A real democratic nationalization of the banks -- good value for our money rather than good money to add to their value -- should be part of the policy agenda up for discussion in the Obama era. As things now stand, the public supplies the loans and the investment capital, but the key decisions about how they are to be deployed remain in private hands. A democratic version of nationalizing the financial system would transfer these critical decisions to new institutions created by the Congress and designed to pursue public, not private, objectives. How to subject the flow of credit and investment capital to public control ought to be on the drawing boards if we are to look beyond the old New Deal to a new one.

Or, for instance, if we are to bail out the auto industry, which we should -- millions of jobs, businesses, communities, and what's left of once powerful and proud unions are at stake -- then why not talk about its nationalization, too? Why not create a representative body of workers, consumers, environmentalists, suppliers, and other interested parties to supervise the industry's reorganization and retooling to produce, just as the president-elect says he wants, new green means of transportation -- and not just cars?

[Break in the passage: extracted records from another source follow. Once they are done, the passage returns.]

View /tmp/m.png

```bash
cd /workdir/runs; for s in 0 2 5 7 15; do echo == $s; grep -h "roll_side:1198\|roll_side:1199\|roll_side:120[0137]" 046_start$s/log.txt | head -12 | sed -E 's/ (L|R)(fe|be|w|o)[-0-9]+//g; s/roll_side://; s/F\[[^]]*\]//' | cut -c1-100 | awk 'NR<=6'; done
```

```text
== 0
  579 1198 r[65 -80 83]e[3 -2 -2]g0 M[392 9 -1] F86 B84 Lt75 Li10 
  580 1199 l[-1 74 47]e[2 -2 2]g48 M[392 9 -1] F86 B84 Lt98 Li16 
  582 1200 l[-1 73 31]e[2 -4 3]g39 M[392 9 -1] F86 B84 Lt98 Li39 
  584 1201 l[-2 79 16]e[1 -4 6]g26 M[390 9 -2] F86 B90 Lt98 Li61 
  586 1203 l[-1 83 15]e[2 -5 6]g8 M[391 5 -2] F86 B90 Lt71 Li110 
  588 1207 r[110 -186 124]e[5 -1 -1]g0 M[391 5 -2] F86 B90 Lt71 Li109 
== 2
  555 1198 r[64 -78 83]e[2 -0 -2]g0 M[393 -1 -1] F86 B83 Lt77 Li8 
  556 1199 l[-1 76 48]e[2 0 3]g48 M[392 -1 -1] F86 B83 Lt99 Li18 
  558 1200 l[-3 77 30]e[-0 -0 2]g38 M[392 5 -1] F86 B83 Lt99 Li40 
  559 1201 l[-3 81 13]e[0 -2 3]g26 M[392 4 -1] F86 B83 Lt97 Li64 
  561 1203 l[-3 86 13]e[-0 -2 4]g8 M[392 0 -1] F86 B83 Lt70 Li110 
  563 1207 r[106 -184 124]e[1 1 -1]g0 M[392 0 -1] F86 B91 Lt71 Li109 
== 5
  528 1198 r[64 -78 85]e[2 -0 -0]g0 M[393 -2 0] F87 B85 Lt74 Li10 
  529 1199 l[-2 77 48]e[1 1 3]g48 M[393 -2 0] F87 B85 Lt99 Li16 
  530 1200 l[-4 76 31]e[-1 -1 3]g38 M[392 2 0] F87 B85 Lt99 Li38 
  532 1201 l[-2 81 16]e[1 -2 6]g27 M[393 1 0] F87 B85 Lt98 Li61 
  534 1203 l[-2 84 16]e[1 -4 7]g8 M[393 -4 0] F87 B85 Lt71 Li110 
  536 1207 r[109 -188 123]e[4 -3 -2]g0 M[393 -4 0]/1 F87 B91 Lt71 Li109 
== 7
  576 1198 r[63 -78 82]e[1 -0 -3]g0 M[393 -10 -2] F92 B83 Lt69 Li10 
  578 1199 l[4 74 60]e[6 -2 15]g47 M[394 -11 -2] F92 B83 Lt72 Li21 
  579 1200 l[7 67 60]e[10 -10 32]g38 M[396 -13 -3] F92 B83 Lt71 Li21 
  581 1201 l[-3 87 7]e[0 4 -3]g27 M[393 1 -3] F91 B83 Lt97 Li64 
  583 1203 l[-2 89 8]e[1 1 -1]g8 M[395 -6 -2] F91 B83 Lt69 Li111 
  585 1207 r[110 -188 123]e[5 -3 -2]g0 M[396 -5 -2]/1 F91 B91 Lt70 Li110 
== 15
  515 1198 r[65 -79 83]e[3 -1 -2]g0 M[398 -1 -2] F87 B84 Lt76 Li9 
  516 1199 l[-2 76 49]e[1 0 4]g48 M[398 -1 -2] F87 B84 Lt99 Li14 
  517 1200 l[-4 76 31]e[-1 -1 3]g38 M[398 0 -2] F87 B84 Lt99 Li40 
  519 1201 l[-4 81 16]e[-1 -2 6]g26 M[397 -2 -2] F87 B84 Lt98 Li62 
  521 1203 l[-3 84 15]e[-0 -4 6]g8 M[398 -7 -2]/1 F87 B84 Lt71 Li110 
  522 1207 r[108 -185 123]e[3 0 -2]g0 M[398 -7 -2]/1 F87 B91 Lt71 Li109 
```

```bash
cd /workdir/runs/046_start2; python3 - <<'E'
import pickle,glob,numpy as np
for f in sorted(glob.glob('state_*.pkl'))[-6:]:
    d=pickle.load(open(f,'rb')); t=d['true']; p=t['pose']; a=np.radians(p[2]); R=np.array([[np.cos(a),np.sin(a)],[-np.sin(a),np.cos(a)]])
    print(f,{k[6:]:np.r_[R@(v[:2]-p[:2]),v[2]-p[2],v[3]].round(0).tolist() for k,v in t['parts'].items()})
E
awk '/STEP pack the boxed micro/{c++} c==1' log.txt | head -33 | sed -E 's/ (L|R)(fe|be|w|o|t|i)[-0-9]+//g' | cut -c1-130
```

So far, the boldest calls for action, from people like Robert Reich and Paul Krugman, have been for a "massive" stimulus program of $700 billion or so a year for two years. But is $1.5 trillion enough to turn around a $15 trillion economy and steer it into the future? I believe just infrastructure needs along amount to over $5 trillion. How much will a national health system cost? Such numbers used to be politically improbable. That was before Wall Street stuck a gun to our heads and demanded $8.490 trillion.

Thanks to Naomi Klein, we now understand how the elites use the shock doctrine to impose unwanted changes on entire populations; clearly, we are living in such a time. But we do not have to let the elites choose our future for us. We have a clear list of needs requiring funding. Thus far, the financial and banking system has refused to meet those funding needs. But a new path is opening before us. The politically improbable is inexorably becoming the politically possible.

So, how best do we seize the moment?